「じゃ、じゃあ、打ち合わせこれで終わって大丈夫?」
そして彼女が気まずくなったのかそう問い掛けて来る。
「いいよ~」
まぁ用件は終わったし、今日はこれくらいで解放するか。
まだ仕事場だし、オレの感情もこれ以上暴走しても困る。
「じゃ、じゃあ、また」
そう言ってその場を立ち去ろうとする彼女。
「あっ、そうだ」
会議室を出ようとする手前で呟いて、彼女を引き止める。
「今度は何?」
すると一応彼女は立ち止まって、そのまま呆れたように言葉を返す。
「昨日はありがとう」
こっちを見ないままの彼女を見つめながら、昨日のお礼を伝える。
「え?」
すると彼女がその言葉に反応してこっちに振り返る。
「昨日ホント、ウマかった」
昨日の嬉しかったお礼を優しく笑顔で彼女に伝える。
「何・・今更」
「ごめん。言うの後になって」
ホントは先に言いたかったのに。
まだそんな関係まで辿り着けてないから、こんなタイミングになっちゃったけど。
「そんなの別にいいのに・・」
「でも、オレの為に初めて手料理作ってもらえてホント嬉しかったから」
あなたがオレの為に手料理を作ってくれたことがホントに嬉しくて幸せだったから。
あなたと二人で一緒にいれた時間も、あなたと心を通わせた瞬間も、あなたと唇を重ねたことも、すべてがオレには幸せすぎたから。
「またいつでも食べに来て」
すると、また照れて返してくるかと思っていたら、まさかの優しい微笑みと共にそのそんな言葉を返してくれる彼女。
あぁ、なんだよ。
そんな笑顔と言葉返されたりしたら、勘違いしそうになる。
オレはいつでもずっとあなたといたいんだから、そんな風に言われたらまた気持ちが止まらなくなる。
「・・・今日は? 早い? 残業?」
だから思わずオレは少しも待てなくて、早速そんなことを聞いてしまう。
「あ~。今日はちょっと遅めかも」
「そっか。じゃあ今日は諦めるか」
だよな。
そんなすぐに上手くいくはずないか。
あなたにとっては、それも昨日のお礼的に返してくれただけで、ただの社交辞令のようなもんだろうし。
だけど、明らか落ち込んでしまっているオレ。
つい、そんな残念な感情が入ったまま呟いてしまう。
「ごめんね・・」
すると、優しい彼女はなぜかそんなオレを見て謝ってくれる。
「なんで謝んの。オレが勝手に食べたかっただけだし。気にせず仕事頑張って」
彼氏でもないのに、勝手にオレが気持ち先走っちゃっただけなのに。
そう。
別に彼氏でもない。
あなたのそんな当たり前の権利でさえも手に入れることが出来ないもどかしい関係。
あなたの彼氏なら、毎日そんな望みも伝えることが出来るのに。
「ありがと。じゃあまた」
「また」
そう言って彼女はこの会議室を後にした。
アブなっ・・・。
彼女といるとどんどん勘違いしそうになる。
まだ彼女はオレのモノになってないのに。
少し彼女が優しくしてくれたらオレの願望が先走る。
ようやく彼女がオレと少しずつ距離を縮めようとしてくれているのに、オレはついそれ以上の関係を進めたくなる。

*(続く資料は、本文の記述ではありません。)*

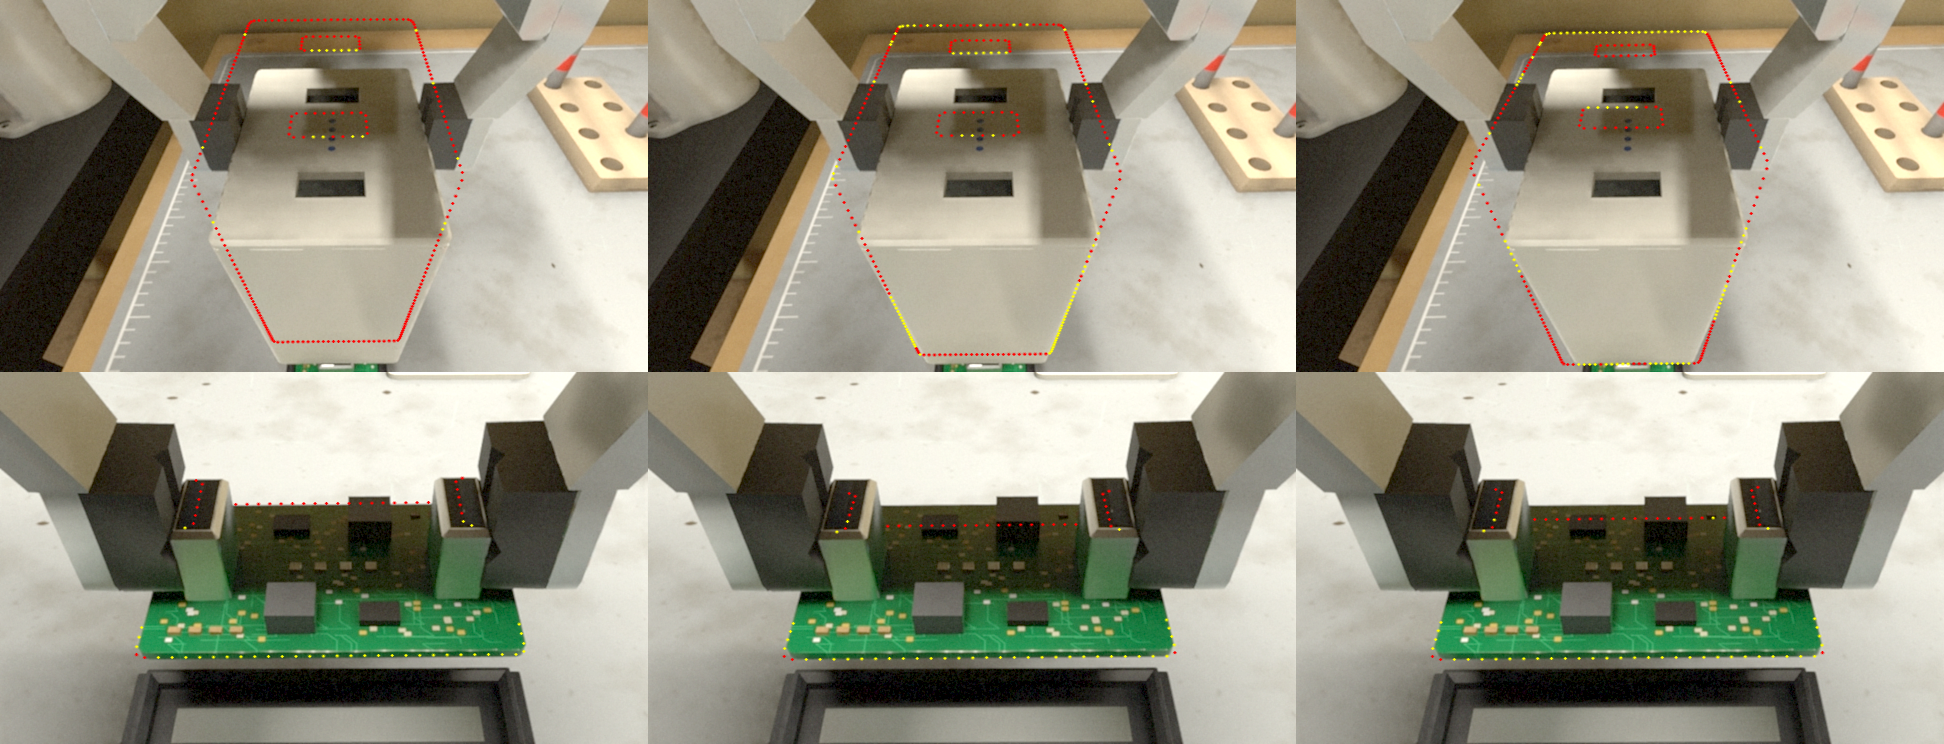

今までは、勝手に女の方が寄って来て、望んでもいない距離を縮めて、勝手にそういうこともしてきたけど。
今彼女への距離感をどう進めていけばいいのか、どう縮めていけばいいのか、やっぱりまだわからなくて。
当たり前だった近い距離感も男女の関係も、彼女とはそんなこと到底まだ遠い話で。
余裕で、無意識でしていたすべてが、彼女に対しては、どれも通用しなくて、ただオレは一つ一つ手探りしながら進めていくしかなくて。
ただ彼女に嫌われないように。
彼女に少しでもオレを意識してもらえるように。
こんなに一つ一つ距離感を考えて、意識しながら、交わす会話も、行動もしたことなくて。
恋愛ってこんな難しかったっけ。
男女の関係ってこんなもどかしいモノだったっけ。
・・・って、そっか。
彼女と出会うまでは、まともに恋愛なんてしたことないもんな。
男女の関係だなんて、そんな薄っぺらいもんじゃないんだよな。
彼女とオレとの関係は。
そう。
そんな薄っぺらいモンにしちゃいけないんだよ。
絶対オレは彼女との関係を確かなモノにしたいから。
彼女の気持ちを確実なモノにしたいから。
一人残った会議室で、オレはまた新たに彼女の魅力と、彼女への決意を再認識して、気持ちを更に奮い立たせた。